A Calgary stepfather has been found guilty of second-degree murder in the death of a three-year-old girl who had interrupted his video game.
Justin Bennett hit Ivy Wick in the head, threw her into a wall and tripped her as she ran away on Sept. 27, 2017. The child died eight days later in hospital of head and brain injuries.
Ivy was the daughter of Helen Wordsworth, who was Bennett's common-law partner at the time.
On Friday, Court of Queen's Bench Justice Blair Nixon ruled the prosecution had proven beyond a reasonable doubt that Bennett had the exclusive opportunity to kill Ivy.
Much of the evidence against Bennett came from a Mr. Big operation — a type of police investigation where officers befriend a suspect, bringing him into their fake organization with the goal of eliciting a confession.
The goal is to convince the suspect that police are closing in on an arrest and that if he provides a detailed confession, the head of the group — Mr. Big — will be able to help him cover up the evidence and/or flee the jurisdiction.
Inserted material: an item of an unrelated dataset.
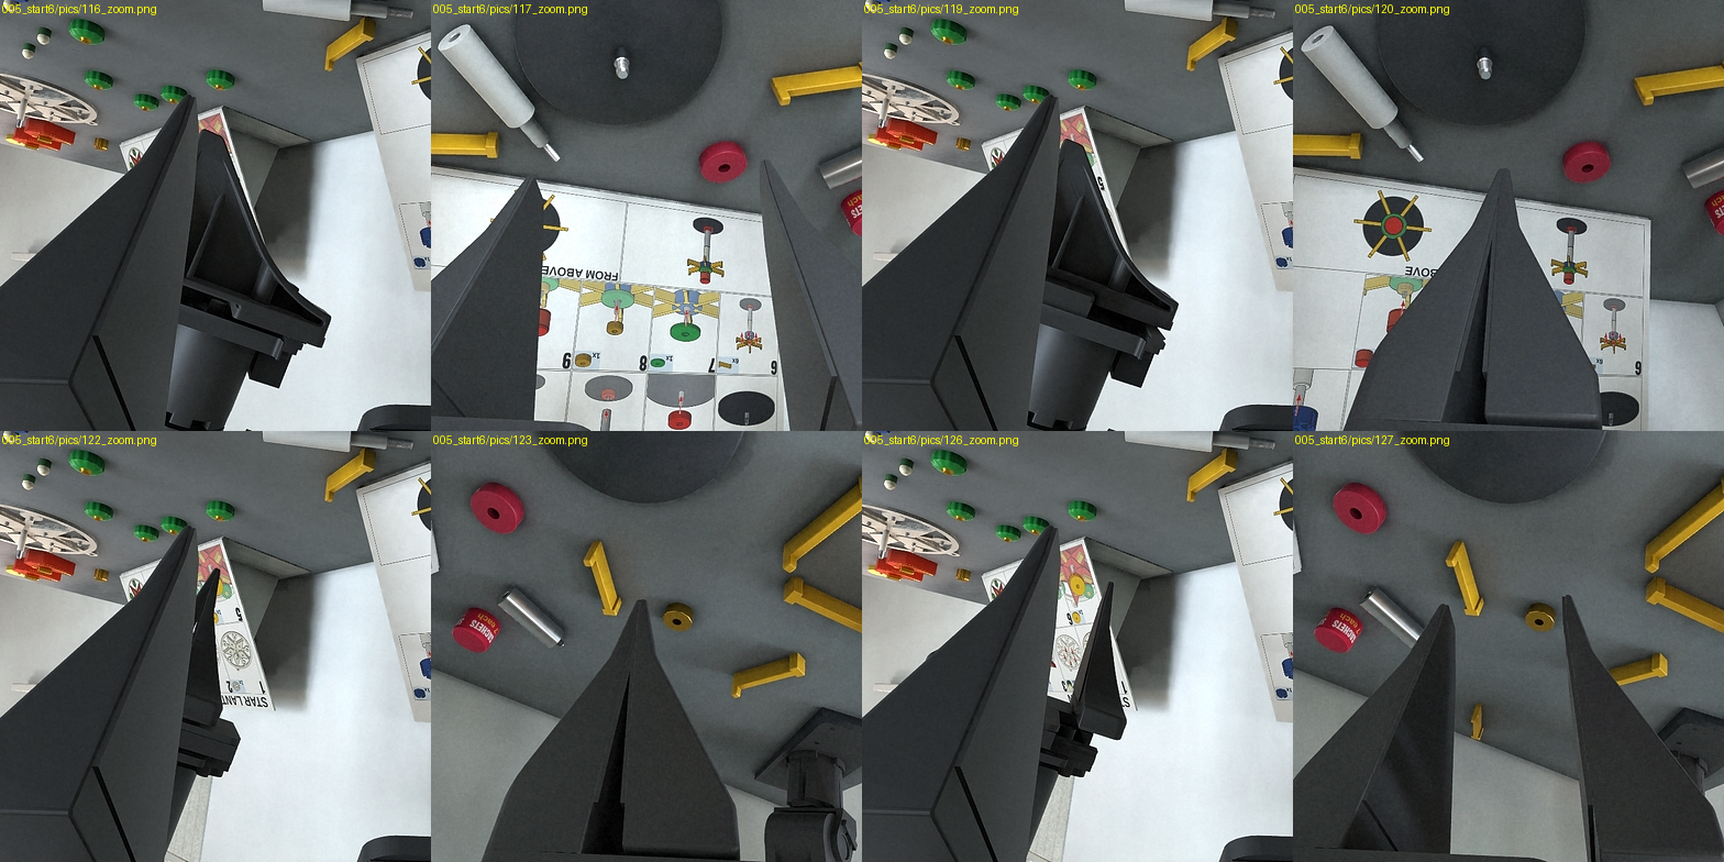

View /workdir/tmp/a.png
Officers "recruited" Bennett, who was nearly homeless at the time, to join their fictitious, quasi-criminal organization, giving him a job, friendship, and showing him a lifestyle he fell in love with.
Bennett did provide a confession to the undercover Mr. Big.
At the time of Ivy's death, Bennett had a video game addiction and on the day of her injuries, Ivy interrupted her stepfather's play.
Bennett told the officer he checked to make sure Wordsworth was still in the shower before he said he "smashed" Ivy in the head.
He said he then "snapped" and threw Ivy against a wall and as the three-year-old ran to her bedroom, Bennett tripped her.
Defence lawyer Allan Fay argued his client had motive to provide a false confession, believing it would keep him in the group he'd come to love.
When Bennett testified in his own defence, he said he'd lied during the confession because he "didn't want to lose" the attractive lifestyle or his new friends.
A sentencing hearing will take place at a later date.
A second-degree murder conviction comes with a life sentence with no chance of parole for between 10 and 25 years.